Вследствие каких-то до сих пор неразъясненных физических и моральных причин личной жизни, Чайковский почти постоянно был мрачно, элегично и печально настроен, так что, несмотря на его чувствительное милое доброе сердце и чистую, мягкую душу, он еще с юношеских лет часто являлся совершенным мизантропом. Еще в 1886 году он писал своему брату Анатолию про свое мрачное ожидание близкой смерти и прибавлял: «Ненавижу весь род людской». К концу своей жизни это черное настроение все только усиливалось, так что лишь за немного времени до смерти он написал свою 6-ю симфонию — она не что иное, как страшный вопль отчаяния и безнадежности, как будто говорящей мелодиею своего финала: «Ах, зачем на свете жил я!..» Настроение этой симфонии — страшное и мучительное; оно заставляет слушателя испытывать горькое сострадание к человеку и художнику, которому пришлось на своем веку испытать те ужасные душевные муки, которые здесь выражены и которых причины нам неведомы. Но эта симфония есть высшее, несравненнейшее создание Чайковского. Душевные страдания, замирающее отчаяние, безотрадное грызущее чувство потери всего, чем жил до последней минуты человек, выражены здесь с силою и пронзительностью потрясающею. Кажется, еще никогда в музыке не было нарисовано что-нибудь подобное и никогда еще не были выражены с такою несравненною талантливостью и красотою такие глубокие сцены душевной жизни.

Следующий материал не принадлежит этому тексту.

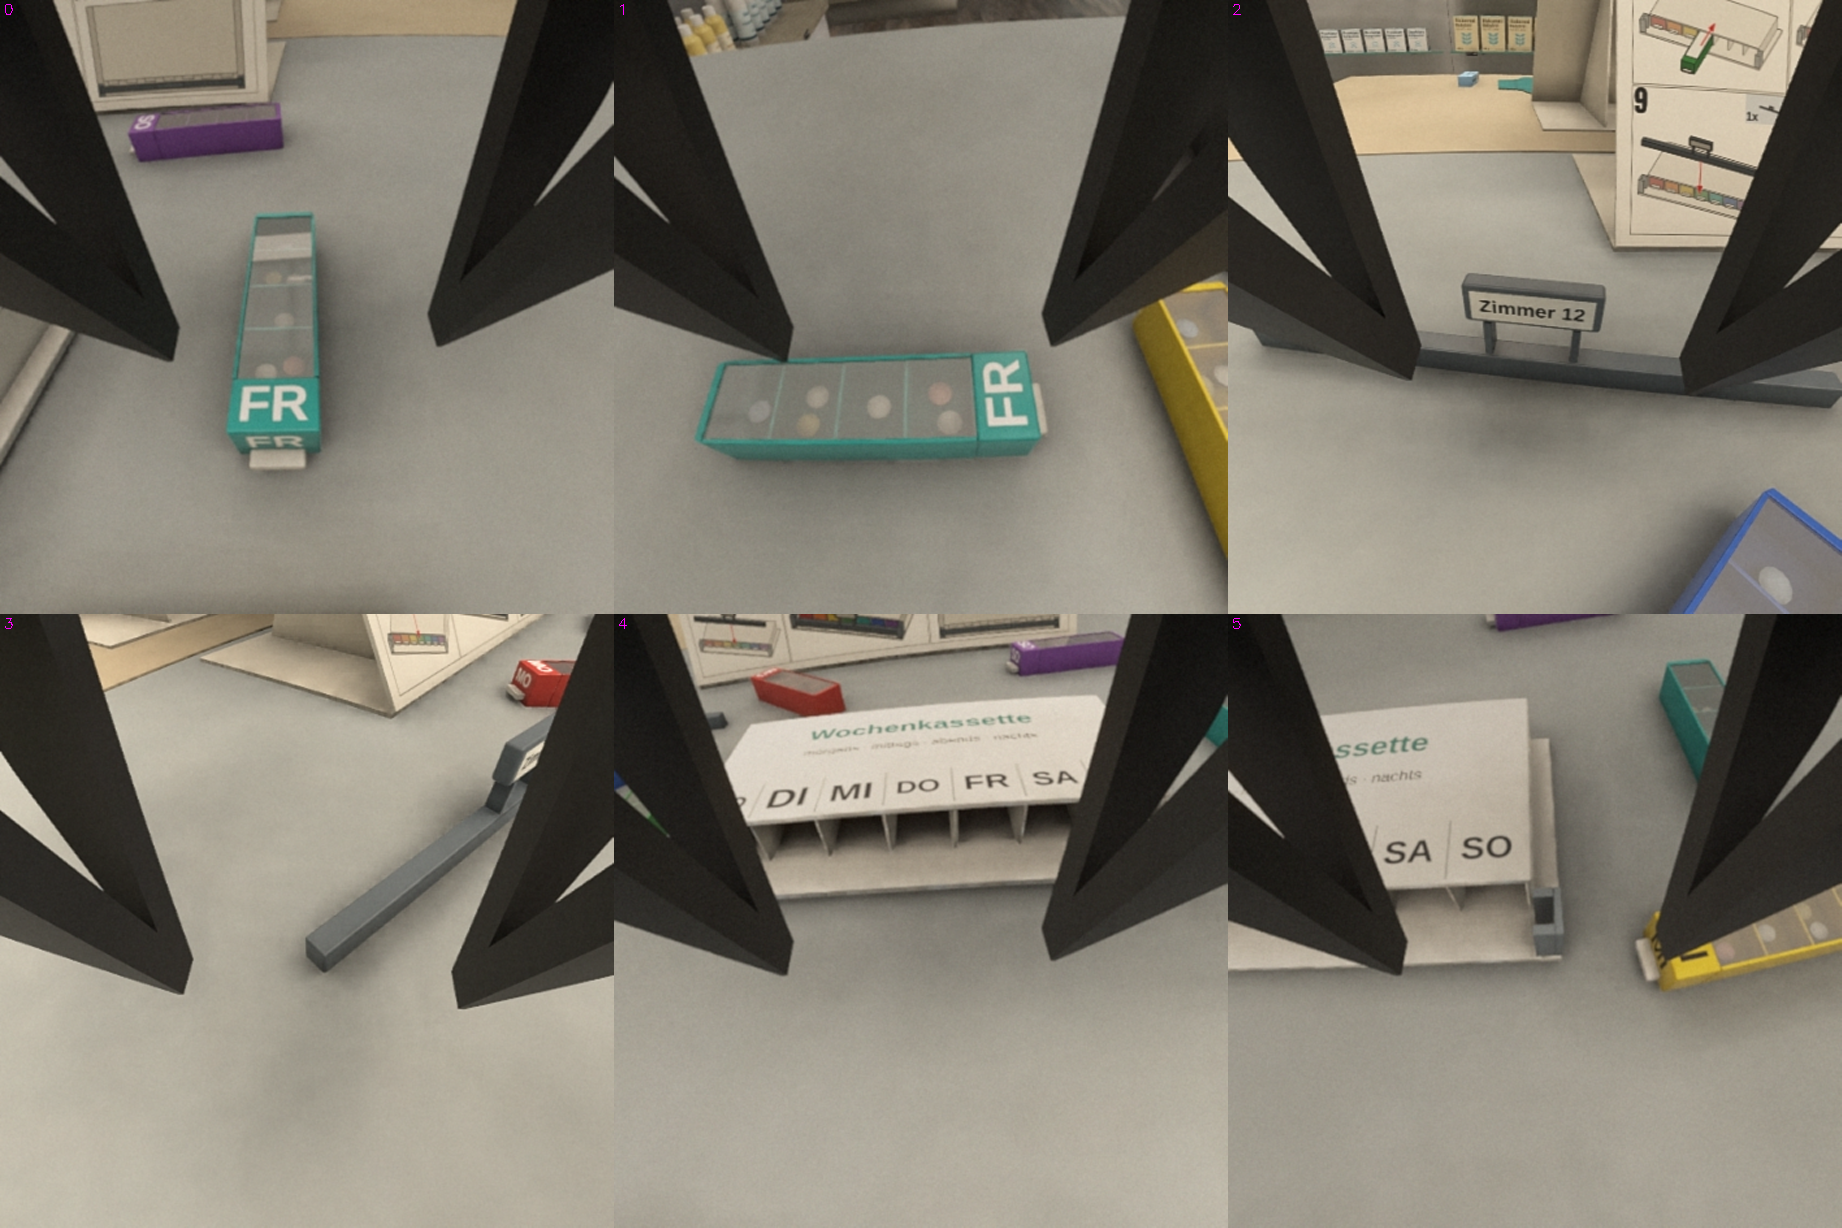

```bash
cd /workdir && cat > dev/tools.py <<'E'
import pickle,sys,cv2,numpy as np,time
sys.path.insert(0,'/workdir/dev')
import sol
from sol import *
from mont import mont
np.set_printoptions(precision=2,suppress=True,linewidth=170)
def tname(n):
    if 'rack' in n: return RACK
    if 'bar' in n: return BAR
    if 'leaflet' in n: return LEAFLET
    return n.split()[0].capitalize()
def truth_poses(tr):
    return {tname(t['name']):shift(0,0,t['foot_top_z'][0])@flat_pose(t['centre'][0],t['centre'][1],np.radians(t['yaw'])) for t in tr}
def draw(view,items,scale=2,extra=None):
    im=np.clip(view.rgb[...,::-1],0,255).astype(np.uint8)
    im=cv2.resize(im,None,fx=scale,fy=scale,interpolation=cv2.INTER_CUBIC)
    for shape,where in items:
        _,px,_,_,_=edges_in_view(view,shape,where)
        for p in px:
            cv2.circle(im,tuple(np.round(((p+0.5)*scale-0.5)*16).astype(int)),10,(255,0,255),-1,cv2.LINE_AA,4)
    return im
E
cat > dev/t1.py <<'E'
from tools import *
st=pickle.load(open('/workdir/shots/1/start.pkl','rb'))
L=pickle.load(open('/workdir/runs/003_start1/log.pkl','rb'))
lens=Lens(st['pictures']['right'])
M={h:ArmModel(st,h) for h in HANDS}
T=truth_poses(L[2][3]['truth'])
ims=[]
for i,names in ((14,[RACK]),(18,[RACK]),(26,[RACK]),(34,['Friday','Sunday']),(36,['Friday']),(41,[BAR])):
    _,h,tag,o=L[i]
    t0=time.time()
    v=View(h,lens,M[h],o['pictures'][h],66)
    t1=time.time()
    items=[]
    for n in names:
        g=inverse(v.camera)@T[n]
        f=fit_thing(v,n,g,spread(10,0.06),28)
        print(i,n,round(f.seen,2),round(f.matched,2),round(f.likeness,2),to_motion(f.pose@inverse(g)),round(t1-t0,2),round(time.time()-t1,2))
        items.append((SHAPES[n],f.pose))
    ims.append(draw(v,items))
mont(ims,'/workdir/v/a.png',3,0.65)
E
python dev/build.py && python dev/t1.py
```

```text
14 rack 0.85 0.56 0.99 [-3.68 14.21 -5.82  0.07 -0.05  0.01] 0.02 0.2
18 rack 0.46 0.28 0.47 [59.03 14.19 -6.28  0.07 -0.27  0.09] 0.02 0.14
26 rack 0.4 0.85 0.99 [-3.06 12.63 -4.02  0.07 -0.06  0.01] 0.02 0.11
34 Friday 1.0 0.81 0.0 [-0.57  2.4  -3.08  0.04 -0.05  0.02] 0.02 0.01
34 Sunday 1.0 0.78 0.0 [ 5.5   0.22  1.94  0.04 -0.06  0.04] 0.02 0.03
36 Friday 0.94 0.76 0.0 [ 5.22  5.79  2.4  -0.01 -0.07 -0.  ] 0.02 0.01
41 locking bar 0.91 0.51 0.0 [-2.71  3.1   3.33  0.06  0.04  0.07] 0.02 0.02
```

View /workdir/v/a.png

Для заключения, следует упомянуть, что в продолжение долгих годов Чайковский состоял профессором музыкальной теории при Московской консерватории, а в течение молодости своей писал живые, прекрасные и интересные обозрения концертов и оперных представлений в «Современной летописи» и «Русских ведомостях».



74

Число музыкальных деятелей, получивших образование в консерваториях Петербургской и Московской, было очень значительно. Из обеих вышло несколько хороших пианистов из классов великих русских художников Антона Рубинштейна (в Петербурге) и его брата Николая Рубинштейна (в Москве), и они сделались педагогами, распространителями русской фортепианной школы; вышло также из этих консерваторий много преподавателей, исполнителей вокальных и инструментальных, так что в течение последней четверти столетия все наши хоры и оркестры состоят уже из певцов и музыкантов собственно русских — и это один из лучших и значительнейших результатов деятельности наших консерваторий. Московская консерватория дала из своей среды несколько замечательных по таланту и влиянию музыкантов, вместе композиторов, исполнителей и преподавателей. Таковы, в особенности, Танеев, Скрябин и Рахманинов. Между сочинениями Танеева отличаются большим техническим мастерством, энергией, изяществом и прекрасною выразительностью опера «Орестея» (1894), два квартета, симфония; между сочинениями Скрябина — две большие симфонии, концерт для фортепиано с оркестром (1898), соната для фортепиано и множество сочинений для фортепиано, прелюдии, этюды и т. д., все творения полные глубокого и могучего поэтического духа, необычайной красоты, вдохновения и оригинальной, иногда мистической силы; между сочинениями Рахманинова выдаются: опера «Алеко» (1893), много изящных романсов и пьес для фортепиано. Но перевес в отношении и количественном, а иногда и качественном был всегда на стороне консерватории Петербургской. Без сомнения, это всего более зависело от того, что во главе преподавания музыкального дела стоял здесь такой великий, самостоятельный художник, как Римский-Корсаков. Он сам собой, собственным трудом, выработал себе еще во дни юности своей полнейшее и прочнейшее музыкальное техническое образование и в зрелых годах передавал свое знание и направление многочисленному юношеству, даровитому по натуре и стремившемуся в его классы. Он являлся, вместе с тем, продолжателем дела Глинки и распространителем тех здоровых, самостоятельных, музыкальных убеждений и понятий, которые он с юности исповедывал вместе со своими талантливыми товарищами балакиревского кружка.